Helen reist dem Kybernetik-Wissenschaftler (Ulrich Tukur) nach Hamburg nach, spricht ihn an. Sie treffen sich und führen nun seitensprungweise platonische, aber ziemlich verklemmte Dialoge, sie macht auf ihr Leiden, das sie glaubwürdig spielt, aufmerksam, während Tukur überzeugend den Wissenschaftler gibt, der nie ganz bei der Sache ist, sich aber auf eine der ersten Bemerkungen von ihr gleich die Haare schneiden lässt.

Geht es um Paartherapie? Oder wie ein Bild gegen Ende zeigt, gar um Psi-Kräfte und dann noch um einen letzten Stream-of-Consciousness?

Der Film ist in Kapitel eingeteilt, die darlegen, um welch papierenen Wust es sich beim Drehbuch handelt. Es geht um die Frage, Wo bist Du?, um Neue Kybernetik, modernen finnischen Tanz, Paraphilie, Rekonditionierung, so weit wirkt der Film wie ein Ehe- oder Lebensberatungsstück in der Art von Volkshochschulverständlichkeit, es gibt aber auch den langen Zwischentitel “Die Ehe ist eine Brücke, die man täglich neu bauen muss, am besten von beiden Seiten“ und es geht nach einem Zwischenabstecher „Berlin“ mit „Und dein Wille geschehe“ dem Ende zu; da hat sie Gott wieder gefunden – oder das gleißende Glück, das sich der Zuschauer hier schon selber ausmalen muss. Oder sieht er es als solches, wenn Martin Gedeck Striptease vor Tukur macht und er ihr die Mösenhaare rasieren darf? Die Schauspieler tragen das mit angestrengter Konzentration vor.
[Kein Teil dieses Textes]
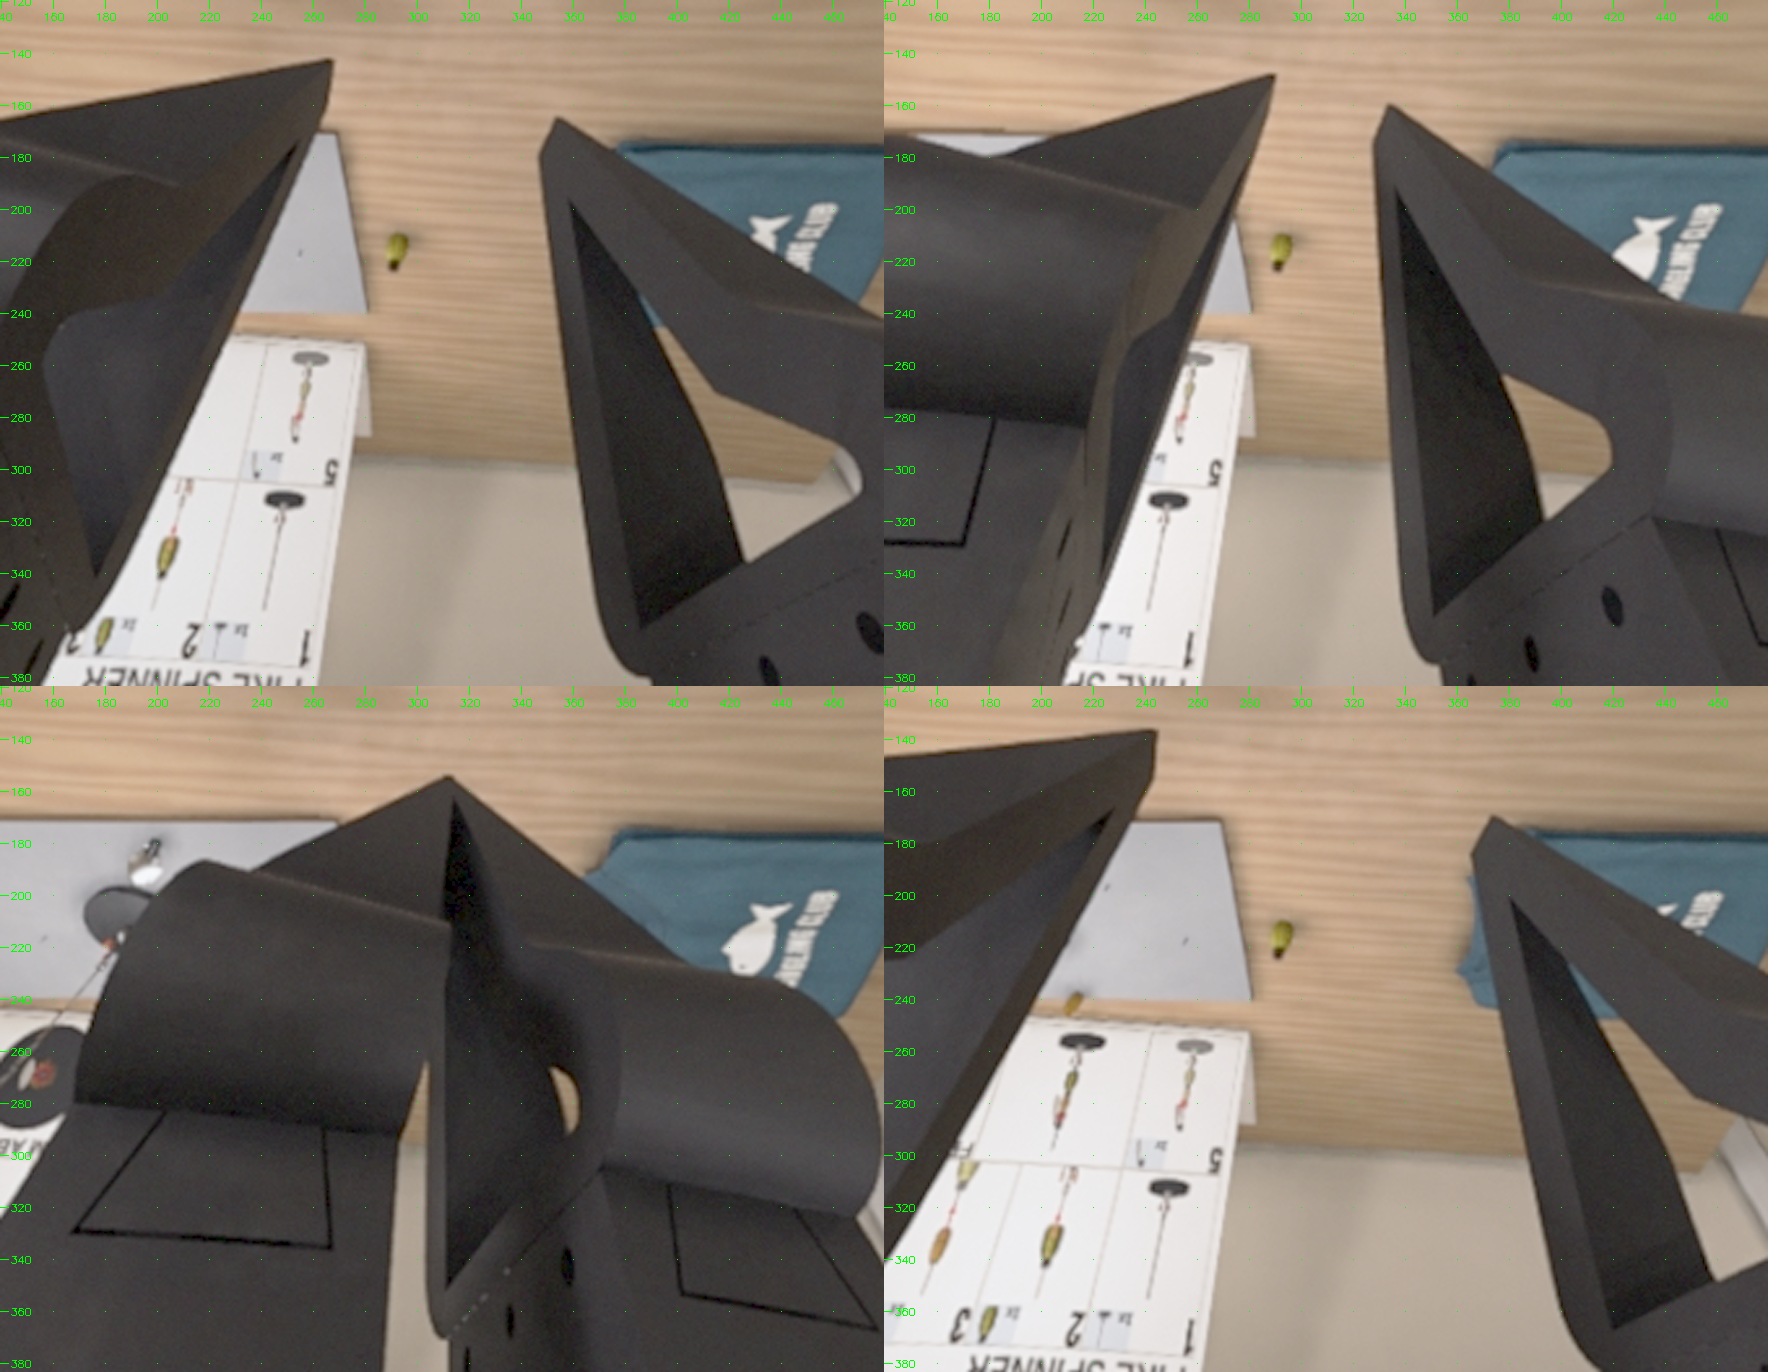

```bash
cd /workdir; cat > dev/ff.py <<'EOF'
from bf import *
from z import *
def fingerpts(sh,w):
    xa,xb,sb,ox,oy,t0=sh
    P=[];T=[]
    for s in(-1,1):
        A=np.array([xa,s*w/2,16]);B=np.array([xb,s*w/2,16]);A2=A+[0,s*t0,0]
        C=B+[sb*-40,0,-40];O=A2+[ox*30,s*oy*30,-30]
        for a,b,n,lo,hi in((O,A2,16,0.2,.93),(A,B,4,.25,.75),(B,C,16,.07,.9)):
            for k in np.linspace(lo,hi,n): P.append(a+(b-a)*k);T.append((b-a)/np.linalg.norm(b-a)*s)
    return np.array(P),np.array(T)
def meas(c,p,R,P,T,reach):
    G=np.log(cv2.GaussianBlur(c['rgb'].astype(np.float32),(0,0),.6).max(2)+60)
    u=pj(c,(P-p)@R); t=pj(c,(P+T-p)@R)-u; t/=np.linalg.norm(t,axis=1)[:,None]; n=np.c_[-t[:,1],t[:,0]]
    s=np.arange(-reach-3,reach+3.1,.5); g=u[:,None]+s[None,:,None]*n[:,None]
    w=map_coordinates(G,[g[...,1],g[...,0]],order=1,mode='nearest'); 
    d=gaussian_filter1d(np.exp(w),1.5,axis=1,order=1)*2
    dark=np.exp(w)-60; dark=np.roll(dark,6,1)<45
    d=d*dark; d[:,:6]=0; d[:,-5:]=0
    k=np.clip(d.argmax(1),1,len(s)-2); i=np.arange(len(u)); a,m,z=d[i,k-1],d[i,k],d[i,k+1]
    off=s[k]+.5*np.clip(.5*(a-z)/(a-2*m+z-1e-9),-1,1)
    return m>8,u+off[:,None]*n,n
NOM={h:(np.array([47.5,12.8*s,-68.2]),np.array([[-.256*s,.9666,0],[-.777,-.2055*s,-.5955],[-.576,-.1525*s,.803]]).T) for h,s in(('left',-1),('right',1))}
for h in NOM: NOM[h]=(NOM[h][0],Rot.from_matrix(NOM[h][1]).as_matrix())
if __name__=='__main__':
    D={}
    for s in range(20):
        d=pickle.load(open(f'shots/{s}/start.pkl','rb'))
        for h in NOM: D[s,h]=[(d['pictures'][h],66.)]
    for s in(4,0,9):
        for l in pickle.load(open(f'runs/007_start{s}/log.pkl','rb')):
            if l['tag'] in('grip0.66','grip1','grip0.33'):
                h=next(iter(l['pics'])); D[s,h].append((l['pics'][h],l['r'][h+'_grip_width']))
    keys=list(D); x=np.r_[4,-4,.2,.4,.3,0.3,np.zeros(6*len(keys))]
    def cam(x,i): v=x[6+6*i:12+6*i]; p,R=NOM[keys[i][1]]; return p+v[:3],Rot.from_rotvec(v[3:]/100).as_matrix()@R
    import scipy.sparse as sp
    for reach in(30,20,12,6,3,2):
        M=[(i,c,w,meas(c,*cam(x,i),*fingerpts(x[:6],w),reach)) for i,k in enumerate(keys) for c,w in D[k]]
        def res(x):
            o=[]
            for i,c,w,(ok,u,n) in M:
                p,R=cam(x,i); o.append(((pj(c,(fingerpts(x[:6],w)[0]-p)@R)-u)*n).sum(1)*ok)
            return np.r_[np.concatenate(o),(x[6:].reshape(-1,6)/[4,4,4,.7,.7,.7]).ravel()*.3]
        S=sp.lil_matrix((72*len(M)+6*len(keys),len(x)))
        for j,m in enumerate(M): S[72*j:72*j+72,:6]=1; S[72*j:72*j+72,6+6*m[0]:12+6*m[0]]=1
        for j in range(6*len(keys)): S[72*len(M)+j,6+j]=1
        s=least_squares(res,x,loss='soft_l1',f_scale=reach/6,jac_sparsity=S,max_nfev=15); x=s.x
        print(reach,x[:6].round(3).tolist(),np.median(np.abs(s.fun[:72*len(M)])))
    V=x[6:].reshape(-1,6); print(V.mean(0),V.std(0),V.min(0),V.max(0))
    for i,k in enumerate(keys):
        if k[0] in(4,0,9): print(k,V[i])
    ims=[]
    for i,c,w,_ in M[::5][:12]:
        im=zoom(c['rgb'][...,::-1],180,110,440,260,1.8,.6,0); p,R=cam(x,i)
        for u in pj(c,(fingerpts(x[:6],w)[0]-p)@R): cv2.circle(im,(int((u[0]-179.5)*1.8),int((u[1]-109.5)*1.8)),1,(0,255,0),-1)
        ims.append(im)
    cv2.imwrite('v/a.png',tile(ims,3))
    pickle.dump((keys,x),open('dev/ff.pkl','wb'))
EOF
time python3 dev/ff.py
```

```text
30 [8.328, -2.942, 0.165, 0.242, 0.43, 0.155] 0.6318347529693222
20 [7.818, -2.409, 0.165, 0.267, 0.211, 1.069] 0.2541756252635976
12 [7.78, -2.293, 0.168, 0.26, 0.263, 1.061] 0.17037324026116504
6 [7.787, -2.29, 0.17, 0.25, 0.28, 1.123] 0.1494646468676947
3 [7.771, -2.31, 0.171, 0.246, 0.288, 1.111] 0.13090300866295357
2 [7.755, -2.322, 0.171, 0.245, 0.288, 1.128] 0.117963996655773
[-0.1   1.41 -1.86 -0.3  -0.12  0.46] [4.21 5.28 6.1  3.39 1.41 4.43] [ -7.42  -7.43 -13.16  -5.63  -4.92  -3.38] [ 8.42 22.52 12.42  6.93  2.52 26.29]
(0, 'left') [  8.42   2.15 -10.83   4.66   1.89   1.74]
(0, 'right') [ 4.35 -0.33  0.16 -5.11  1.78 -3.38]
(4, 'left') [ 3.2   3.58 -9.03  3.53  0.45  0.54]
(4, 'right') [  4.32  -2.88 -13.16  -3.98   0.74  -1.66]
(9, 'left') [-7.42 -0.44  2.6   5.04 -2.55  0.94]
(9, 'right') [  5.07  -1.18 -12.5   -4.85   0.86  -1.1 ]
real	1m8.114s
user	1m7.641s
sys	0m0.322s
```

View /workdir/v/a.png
Gedeck zelebriert gekonnt ihr Unglück. Es geht um Märtyrer, den Glauben, spirituelle Erfahrungen und religiöse Gefühle und ob das alles nur Chemie sei. Gedeck spielt einen ziemlich schweren Fall in einem ernsthaft seriösen, todernsten Eheberatungsfilm. Eher: lähmende denn gleißende Liebe dank der dunklen Strahlen von Martina Gedeck.